Pero aunque no se compartan ni se adopten los modos ásperos de la dialéctica (que exigen también cierta gracia, de paso, cierta destreza intelectual, no la ramplonería que exhiben algunos necios en el poder) es justo advertir que tanta indulgencia indiferenciada con las opiniones terminaría dando alas al narcisismo colectivo, en desmedro de las causas aglutinadoras. “Sobre las más maniáticas opiniones se han erigido elevados edificios doctrinales”, recordaba Theodor Adorno en 1975. Este supremo “yo opino” que subraya el juicio hipotético, “la autoridad de la confesión por medio de la relación consigo mismo como sujeto», la habilidad para “defender narcisistamente el sinsentido” bien podrían describir el síndrome que hoy inquieta a especialistas como Scott Barry Kaufman o Keith Campbell.

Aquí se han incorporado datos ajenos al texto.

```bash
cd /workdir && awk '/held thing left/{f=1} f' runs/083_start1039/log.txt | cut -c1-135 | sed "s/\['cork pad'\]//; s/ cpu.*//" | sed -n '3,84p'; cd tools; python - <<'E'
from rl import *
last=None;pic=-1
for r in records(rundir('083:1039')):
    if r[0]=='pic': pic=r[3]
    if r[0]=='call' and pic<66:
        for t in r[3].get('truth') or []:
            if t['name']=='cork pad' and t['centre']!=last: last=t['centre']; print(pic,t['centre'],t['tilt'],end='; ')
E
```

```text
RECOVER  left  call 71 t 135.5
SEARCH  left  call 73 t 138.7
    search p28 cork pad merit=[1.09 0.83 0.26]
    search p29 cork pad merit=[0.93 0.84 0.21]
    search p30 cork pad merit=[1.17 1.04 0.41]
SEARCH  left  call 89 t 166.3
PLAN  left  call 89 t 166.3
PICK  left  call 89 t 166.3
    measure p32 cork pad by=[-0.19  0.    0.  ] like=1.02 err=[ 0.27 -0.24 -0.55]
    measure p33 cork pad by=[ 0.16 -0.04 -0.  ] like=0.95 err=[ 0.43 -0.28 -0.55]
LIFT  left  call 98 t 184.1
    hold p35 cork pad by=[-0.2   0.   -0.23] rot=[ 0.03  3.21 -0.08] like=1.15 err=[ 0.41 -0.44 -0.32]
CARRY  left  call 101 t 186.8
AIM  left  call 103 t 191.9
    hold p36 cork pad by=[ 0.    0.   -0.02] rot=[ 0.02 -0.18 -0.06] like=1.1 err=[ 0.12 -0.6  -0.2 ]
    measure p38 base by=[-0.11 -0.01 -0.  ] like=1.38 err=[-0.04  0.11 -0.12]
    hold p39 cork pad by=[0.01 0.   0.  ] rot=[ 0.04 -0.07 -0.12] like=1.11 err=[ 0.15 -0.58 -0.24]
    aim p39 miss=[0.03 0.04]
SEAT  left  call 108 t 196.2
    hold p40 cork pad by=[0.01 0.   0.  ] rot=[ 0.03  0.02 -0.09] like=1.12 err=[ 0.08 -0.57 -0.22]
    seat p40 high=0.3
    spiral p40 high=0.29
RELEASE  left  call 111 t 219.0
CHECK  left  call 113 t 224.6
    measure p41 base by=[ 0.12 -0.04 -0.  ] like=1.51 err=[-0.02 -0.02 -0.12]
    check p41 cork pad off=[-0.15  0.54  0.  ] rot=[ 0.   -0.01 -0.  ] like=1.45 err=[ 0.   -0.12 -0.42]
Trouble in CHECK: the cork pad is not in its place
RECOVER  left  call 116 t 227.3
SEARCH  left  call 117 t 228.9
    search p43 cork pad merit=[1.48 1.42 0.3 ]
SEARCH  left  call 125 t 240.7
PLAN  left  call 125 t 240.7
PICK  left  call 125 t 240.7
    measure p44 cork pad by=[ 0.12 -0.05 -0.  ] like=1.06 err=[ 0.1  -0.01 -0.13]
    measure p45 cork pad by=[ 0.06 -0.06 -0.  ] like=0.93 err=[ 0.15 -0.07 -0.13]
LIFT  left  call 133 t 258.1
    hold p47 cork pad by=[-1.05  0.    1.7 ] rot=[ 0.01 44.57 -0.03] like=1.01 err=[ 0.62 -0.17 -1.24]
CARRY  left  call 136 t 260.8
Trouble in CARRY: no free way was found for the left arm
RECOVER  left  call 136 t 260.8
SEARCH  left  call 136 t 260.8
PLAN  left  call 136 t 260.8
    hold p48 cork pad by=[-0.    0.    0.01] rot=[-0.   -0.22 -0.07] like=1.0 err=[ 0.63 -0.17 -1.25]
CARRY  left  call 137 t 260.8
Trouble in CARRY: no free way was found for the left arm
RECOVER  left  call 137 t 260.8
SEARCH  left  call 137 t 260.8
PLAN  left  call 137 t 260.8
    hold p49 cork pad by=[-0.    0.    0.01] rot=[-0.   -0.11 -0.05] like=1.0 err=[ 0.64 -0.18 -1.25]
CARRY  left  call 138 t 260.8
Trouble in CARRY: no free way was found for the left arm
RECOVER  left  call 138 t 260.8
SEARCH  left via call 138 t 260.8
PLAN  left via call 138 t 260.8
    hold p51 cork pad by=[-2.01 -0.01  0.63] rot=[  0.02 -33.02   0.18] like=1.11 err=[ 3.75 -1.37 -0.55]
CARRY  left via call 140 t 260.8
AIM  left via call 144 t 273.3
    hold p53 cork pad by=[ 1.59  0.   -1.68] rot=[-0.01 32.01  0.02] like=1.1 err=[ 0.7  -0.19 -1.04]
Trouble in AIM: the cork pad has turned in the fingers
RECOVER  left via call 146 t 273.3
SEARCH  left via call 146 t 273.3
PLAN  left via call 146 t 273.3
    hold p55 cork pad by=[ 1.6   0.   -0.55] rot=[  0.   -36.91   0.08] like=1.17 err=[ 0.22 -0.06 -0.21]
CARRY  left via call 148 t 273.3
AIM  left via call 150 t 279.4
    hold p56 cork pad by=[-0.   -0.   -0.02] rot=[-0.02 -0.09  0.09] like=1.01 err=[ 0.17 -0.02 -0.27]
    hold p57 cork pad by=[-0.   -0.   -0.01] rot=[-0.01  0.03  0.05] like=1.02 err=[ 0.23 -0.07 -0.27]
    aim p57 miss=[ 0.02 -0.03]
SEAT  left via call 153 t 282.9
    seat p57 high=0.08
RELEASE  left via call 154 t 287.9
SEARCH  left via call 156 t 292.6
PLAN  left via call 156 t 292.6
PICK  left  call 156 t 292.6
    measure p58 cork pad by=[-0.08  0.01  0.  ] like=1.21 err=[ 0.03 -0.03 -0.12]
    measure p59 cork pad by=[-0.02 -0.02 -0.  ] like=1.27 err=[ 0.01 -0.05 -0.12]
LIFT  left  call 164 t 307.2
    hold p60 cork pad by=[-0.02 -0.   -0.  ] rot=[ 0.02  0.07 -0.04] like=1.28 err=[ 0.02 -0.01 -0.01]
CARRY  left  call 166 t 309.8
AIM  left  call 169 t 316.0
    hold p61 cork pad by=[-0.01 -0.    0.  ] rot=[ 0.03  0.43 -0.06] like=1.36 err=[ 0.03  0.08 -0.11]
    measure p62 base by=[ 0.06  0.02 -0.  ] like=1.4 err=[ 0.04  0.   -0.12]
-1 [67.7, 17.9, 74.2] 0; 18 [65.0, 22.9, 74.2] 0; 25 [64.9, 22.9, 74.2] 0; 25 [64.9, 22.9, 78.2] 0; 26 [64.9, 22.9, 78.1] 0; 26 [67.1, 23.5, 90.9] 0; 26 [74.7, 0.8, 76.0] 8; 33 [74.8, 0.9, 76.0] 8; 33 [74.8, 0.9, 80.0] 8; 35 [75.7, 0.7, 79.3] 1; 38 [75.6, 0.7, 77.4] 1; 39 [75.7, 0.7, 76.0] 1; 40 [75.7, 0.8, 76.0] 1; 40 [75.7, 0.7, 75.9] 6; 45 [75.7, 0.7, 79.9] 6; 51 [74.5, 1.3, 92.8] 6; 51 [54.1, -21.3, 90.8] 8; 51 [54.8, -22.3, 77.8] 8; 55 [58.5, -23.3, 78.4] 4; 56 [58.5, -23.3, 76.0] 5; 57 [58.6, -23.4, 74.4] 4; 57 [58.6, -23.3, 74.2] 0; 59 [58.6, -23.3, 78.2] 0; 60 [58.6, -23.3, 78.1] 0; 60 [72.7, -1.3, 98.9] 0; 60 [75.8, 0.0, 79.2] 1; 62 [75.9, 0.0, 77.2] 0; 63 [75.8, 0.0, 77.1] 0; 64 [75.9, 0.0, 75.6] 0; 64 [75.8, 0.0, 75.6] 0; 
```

Cunden alarmas acerca de ese lado oscuro del individualismo, el narcisismo colectivo que junta a seres copados por la sensación de humillación, adictos a la victimización y cuyo resentimiento y descomunal hambre de reconocimiento los incita a ver ofensas en cualquier insignificancia. Lo siguiente es normalizar la obstaculización de consensos para privilegiar la diferencia insalvable, el triunfo del thymós, el orgullo colectivo irracional que tropieza con la idea de la dignidad humana universal. Esquivar esa salvaje tendencia asumiendo con valentía que toda opinión es susceptible de desmantelamiento, deliberación mediante, quizás nos aparte de esas cunetas que maquillan los ilustres embajadores de la antipolítica.